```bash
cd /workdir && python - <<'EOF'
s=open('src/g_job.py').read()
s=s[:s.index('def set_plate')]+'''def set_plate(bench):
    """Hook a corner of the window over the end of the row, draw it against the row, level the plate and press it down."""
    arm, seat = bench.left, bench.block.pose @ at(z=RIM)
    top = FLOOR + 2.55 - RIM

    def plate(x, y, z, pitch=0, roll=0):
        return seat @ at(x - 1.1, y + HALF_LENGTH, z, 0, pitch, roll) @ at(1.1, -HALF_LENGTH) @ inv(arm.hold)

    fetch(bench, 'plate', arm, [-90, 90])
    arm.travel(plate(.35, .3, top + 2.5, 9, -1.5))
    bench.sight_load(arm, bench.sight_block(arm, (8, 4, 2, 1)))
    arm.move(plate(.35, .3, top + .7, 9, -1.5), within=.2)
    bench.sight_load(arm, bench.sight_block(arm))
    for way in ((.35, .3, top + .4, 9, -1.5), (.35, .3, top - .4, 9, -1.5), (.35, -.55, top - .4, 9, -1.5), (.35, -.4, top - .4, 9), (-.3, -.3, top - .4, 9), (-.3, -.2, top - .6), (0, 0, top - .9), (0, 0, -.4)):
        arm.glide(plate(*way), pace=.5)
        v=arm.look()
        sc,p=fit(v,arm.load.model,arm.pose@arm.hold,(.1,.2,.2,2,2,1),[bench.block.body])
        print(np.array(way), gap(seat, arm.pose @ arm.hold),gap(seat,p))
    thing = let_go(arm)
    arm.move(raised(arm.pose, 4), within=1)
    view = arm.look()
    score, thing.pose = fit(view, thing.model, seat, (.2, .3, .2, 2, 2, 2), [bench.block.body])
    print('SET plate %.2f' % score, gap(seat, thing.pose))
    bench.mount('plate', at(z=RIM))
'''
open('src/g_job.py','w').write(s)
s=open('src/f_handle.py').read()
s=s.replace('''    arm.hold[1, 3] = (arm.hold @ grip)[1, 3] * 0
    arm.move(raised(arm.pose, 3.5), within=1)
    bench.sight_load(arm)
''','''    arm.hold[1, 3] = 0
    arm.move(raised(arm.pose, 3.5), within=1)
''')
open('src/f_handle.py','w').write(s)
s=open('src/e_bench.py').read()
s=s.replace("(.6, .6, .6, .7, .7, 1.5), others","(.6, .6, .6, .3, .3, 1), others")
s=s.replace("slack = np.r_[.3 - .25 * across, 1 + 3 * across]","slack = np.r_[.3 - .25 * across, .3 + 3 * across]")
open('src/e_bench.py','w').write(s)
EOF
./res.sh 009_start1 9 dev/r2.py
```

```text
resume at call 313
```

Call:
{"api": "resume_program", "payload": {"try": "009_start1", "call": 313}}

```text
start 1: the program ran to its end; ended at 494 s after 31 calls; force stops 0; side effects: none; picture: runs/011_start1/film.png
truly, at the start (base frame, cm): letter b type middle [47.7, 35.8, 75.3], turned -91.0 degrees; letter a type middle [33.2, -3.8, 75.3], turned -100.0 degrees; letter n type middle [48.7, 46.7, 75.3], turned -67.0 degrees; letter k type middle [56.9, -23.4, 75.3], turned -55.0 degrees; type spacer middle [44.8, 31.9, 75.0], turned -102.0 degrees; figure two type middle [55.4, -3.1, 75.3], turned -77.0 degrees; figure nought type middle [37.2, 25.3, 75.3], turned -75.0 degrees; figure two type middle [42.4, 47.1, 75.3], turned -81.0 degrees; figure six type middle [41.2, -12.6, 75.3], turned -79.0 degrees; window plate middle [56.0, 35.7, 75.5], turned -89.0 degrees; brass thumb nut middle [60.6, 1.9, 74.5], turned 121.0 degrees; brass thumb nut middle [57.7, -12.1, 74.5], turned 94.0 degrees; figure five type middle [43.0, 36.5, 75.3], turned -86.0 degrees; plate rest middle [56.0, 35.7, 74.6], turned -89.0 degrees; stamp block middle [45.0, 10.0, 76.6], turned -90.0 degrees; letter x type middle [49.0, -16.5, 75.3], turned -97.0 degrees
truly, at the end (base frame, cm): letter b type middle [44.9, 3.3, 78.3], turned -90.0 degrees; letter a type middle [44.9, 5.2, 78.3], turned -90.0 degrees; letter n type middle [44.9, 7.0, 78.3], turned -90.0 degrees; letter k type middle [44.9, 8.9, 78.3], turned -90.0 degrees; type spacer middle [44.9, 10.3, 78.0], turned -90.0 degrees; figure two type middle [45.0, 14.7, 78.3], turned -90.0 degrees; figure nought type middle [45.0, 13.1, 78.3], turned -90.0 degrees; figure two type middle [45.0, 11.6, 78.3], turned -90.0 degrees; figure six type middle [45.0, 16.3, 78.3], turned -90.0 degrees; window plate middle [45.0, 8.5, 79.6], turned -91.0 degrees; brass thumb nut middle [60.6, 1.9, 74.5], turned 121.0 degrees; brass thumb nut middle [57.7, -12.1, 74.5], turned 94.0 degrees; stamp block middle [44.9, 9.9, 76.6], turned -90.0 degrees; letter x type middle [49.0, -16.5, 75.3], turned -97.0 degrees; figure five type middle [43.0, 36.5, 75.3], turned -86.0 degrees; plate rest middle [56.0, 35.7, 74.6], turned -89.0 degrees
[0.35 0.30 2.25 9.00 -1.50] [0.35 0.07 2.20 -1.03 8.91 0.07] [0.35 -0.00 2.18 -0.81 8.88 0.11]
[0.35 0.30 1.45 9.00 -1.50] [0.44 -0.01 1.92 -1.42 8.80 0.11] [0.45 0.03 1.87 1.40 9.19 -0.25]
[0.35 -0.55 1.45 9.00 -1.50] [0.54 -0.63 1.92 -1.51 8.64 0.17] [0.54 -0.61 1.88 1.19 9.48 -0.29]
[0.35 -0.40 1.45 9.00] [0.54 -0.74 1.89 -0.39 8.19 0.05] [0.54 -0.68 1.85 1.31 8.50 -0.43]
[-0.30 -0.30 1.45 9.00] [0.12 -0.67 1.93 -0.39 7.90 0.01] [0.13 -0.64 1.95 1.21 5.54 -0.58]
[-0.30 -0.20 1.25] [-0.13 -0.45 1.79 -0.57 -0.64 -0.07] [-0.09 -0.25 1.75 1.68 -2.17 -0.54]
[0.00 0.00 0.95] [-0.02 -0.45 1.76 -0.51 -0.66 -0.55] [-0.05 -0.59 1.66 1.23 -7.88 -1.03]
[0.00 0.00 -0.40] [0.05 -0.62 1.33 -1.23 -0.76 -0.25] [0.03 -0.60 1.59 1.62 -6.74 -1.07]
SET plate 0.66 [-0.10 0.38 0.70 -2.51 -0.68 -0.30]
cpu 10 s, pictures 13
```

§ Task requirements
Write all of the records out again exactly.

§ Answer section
```bash
cd /workdir && python - <<'EOF'
s=open('src/g_job.py').read()
s=s[:s.index('def set_plate')]+'''def set_plate(bench):
    """Hook a corner of the window over the end of the row, draw it against the row, level the plate and press it down."""
    arm, seat = bench.left, bench.block.pose @ at(z=RIM)
    top = FLOOR + 2.55 - RIM

    def plate(x, y, z, pitch=0, roll=0):
        return seat @ at(x - 1.1, y + HALF_LENGTH, z, 0, pitch, roll) @ at(1.1, -HALF_LENGTH) @ inv(arm.hold)

    fetch(bench, 'plate', arm, [-90, 90])
    arm.travel(plate(.35, .3, top + 2.5, 9, -1.5))
    bench.sight_load(arm, bench.sight_block(arm, (8, 4, 2, 1)))
    arm.move(plate(.35, .3, top + .7, 9, -1.5), within=.2)
    bench.sight_load(arm, bench.sight_block(arm))
    for way in ((.35, .3, top + .4, 9, -1.5), (.35, .3, top - .4, 9, -1.5), (.35, -.55, top - .4, 9, -1.5), (.35, -.4, top - .4, 9), (-.3, -.3, top - .4, 9), (-.3, -.2, top - .6), (0, 0, top - .9), (0, 0, -.4)):
        arm.glide(plate(*way), pace=.5)
        v=arm.look()
        sc,p=fit(v,arm.load.model,arm.pose@arm.hold,(.1,.2,.2,2,2,1),[bench.block.body])
        print(np.array(way), gap(seat, arm.pose @ arm.hold),gap(seat,p))
    thing = let_go(arm)
    arm.move(raised(arm.pose, 4), within=1)
    view = arm.look()
    score, thing.pose = fit(view, thing.model, seat, (.2, .3, .2, 2, 2, 2), [bench.block.body])
    print('SET plate %.2f' % score, gap(seat, thing.pose))
    bench.mount('plate', at(z=RIM))
'''
open('src/g_job.py','w').write(s)
s=open('src/f_handle.py').read()
s=s.replace('''    arm.hold[1, 3] = (arm.hold @ grip)[1, 3] * 0
    arm.move(raised(arm.pose, 3.5), within=1)
    bench.sight_load(arm)
''','''    arm.hold[1, 3] = 0
    arm.move(raised(arm.pose, 3.5), within=1)
''')
open('src/f_handle.py','w').write(s)
s=open('src/e_bench.py').read()
s=s.replace("(.6, .6, .6, .7, .7, 1.5), others","(.6, .6, .6, .3, .3, 1), others")
s=s.replace("slack = np.r_[.3 - .25 * across, 1 + 3 * across]","slack = np.r_[.3 - .25 * across, .3 + 3 * across]")
open('src/e_bench.py','w').write(s)
EOF
./res.sh 009_start1 9 dev/r2.py
```

```text
resume at call 313
```

Call:
{"api": "resume_program", "payload": {"try": "009_start1", "call": 313}}

```text
start 1: the program ran to its end; ended at 494 s after 31 calls; force stops 0; side effects: none; picture: runs/011_start1/film.png
truly, at the start (base frame, cm): letter b type middle [47.7, 35.8, 75.3], turned -91.0 degrees; letter a type middle [33.2, -3.8, 75.3], turned -100.0 degrees; letter n type middle [48.7, 46.7, 75.3], turned -67.0 degrees; letter k type middle [56.9, -23.4, 75.3], turned -55.0 degrees; type spacer middle [44.8, 31.9, 75.0], turned -102.0 degrees; figure two type middle [55.4, -3.1, 75.3], turned -77.0 degrees; figure nought type middle [37.2, 25.3, 75.3], turned -75.0 degrees; figure two type middle [42.4, 47.1, 75.3], turned -81.0 degrees; figure six type middle [41.2, -12.6, 75.3], turned -79.0 degrees; window plate middle [56.0, 35.7, 75.5], turned -89.0 degrees; brass thumb nut middle [60.6, 1.9, 74.5], turned 121.0 degrees; brass thumb nut middle [57.7, -12.1, 74.5], turned 94.0 degrees; figure five type middle [43.0, 36.5, 75.3], turned -86.0 degrees; plate rest middle [56.0, 35.7, 74.6], turned -89.0 degrees; stamp block middle [45.0, 10.0, 76.6], turned -90.0 degrees; letter x type middle [49.0, -16.5, 75.3], turned -97.0 degrees
truly, at the end (base frame, cm): letter b type middle [44.9, 3.3, 78.3], turned -90.0 degrees; letter a type middle [44.9, 5.2, 78.3], turned -90.0 degrees; letter n type middle [44.9, 7.0, 78.3], turned -90.0 degrees; letter k type middle [44.9, 8.9, 78.3], turned -90.0 degrees; type spacer middle [44.9, 10.3, 78.0], turned -90.0 degrees; figure two type middle [45.0, 14.7, 78.3], turned -90.0 degrees; figure nought type middle [45.0, 13.1, 78.3], turned -90.0 degrees; figure two type middle [45.0, 11.6, 78.3], turned -90.0 degrees; figure six type middle [45.0, 16.3, 78.3], turned -90.0 degrees; window plate middle [45.0, 8.5, 79.6], turned -91.0 degrees; brass thumb nut middle [60.6, 1.9, 74.5], turned 121.0 degrees; brass thumb nut middle [57.7, -12.1, 74.5], turned 94.0 degrees; stamp block middle [44.9, 9.9, 76.6], turned -90.0 degrees; letter x type middle [49.0, -16.5, 75.3], turned -97.0 degrees; figure five type middle [43.0, 36.5, 75.3], turned -86.0 degrees; plate rest middle [56.0, 35.7, 74.6], turned -89.0 degrees
[0.35 0.30 2.25 9.00 -1.50] [0.35 0.07 2.20 -1.03 8.91 0.07] [0.35 -0.00 2.18 -0.81 8.88 0.11]
[0.35 0.30 1.45 9.00 -1.50] [0.44 -0.01 1.92 -1.42 8.80 0.11] [0.45 0.03 1.87 1.40 9.19 -0.25]
[0.35 -0.55 1.45 9.00 -1.50] [0.54 -0.63 1.92 -1.51 8.64 0.17] [0.54 -0.61 1.88 1.19 9.48 -0.29]
[0.35 -0.40 1.45 9.00] [0.54 -0.74 1.89 -0.39 8.19 0.05] [0.54 -0.68 1.85 1.31 8.50 -0.43]
[-0.30 -0.30 1.45 9.00] [0.12 -0.67 1.93 -0.39 7.90 0.01] [0.13 -0.64 1.95 1.21 5.54 -0.58]
[-0.30 -0.20 1.25] [-0.13 -0.45 1.79 -0.57 -0.64 -0.07] [-0.09 -0.25 1.75 1.68 -2.17 -0.54]
[0.00 0.00 0.95] [-0.02 -0.45 1.76 -0.51 -0.66 -0.55] [-0.05 -0.59 1.66 1.23 -7.88 -1.03]
[0.00 0.00 -0.40] [0.05 -0.62 1.33 -1.23 -0.76 -0.25] [0.03 -0.60 1.59 1.62 -6.74 -1.07]
SET plate 0.66 [-0.10 0.38 0.70 -2.51 -0.68 -0.30]
cpu 10 s, pictures 13
```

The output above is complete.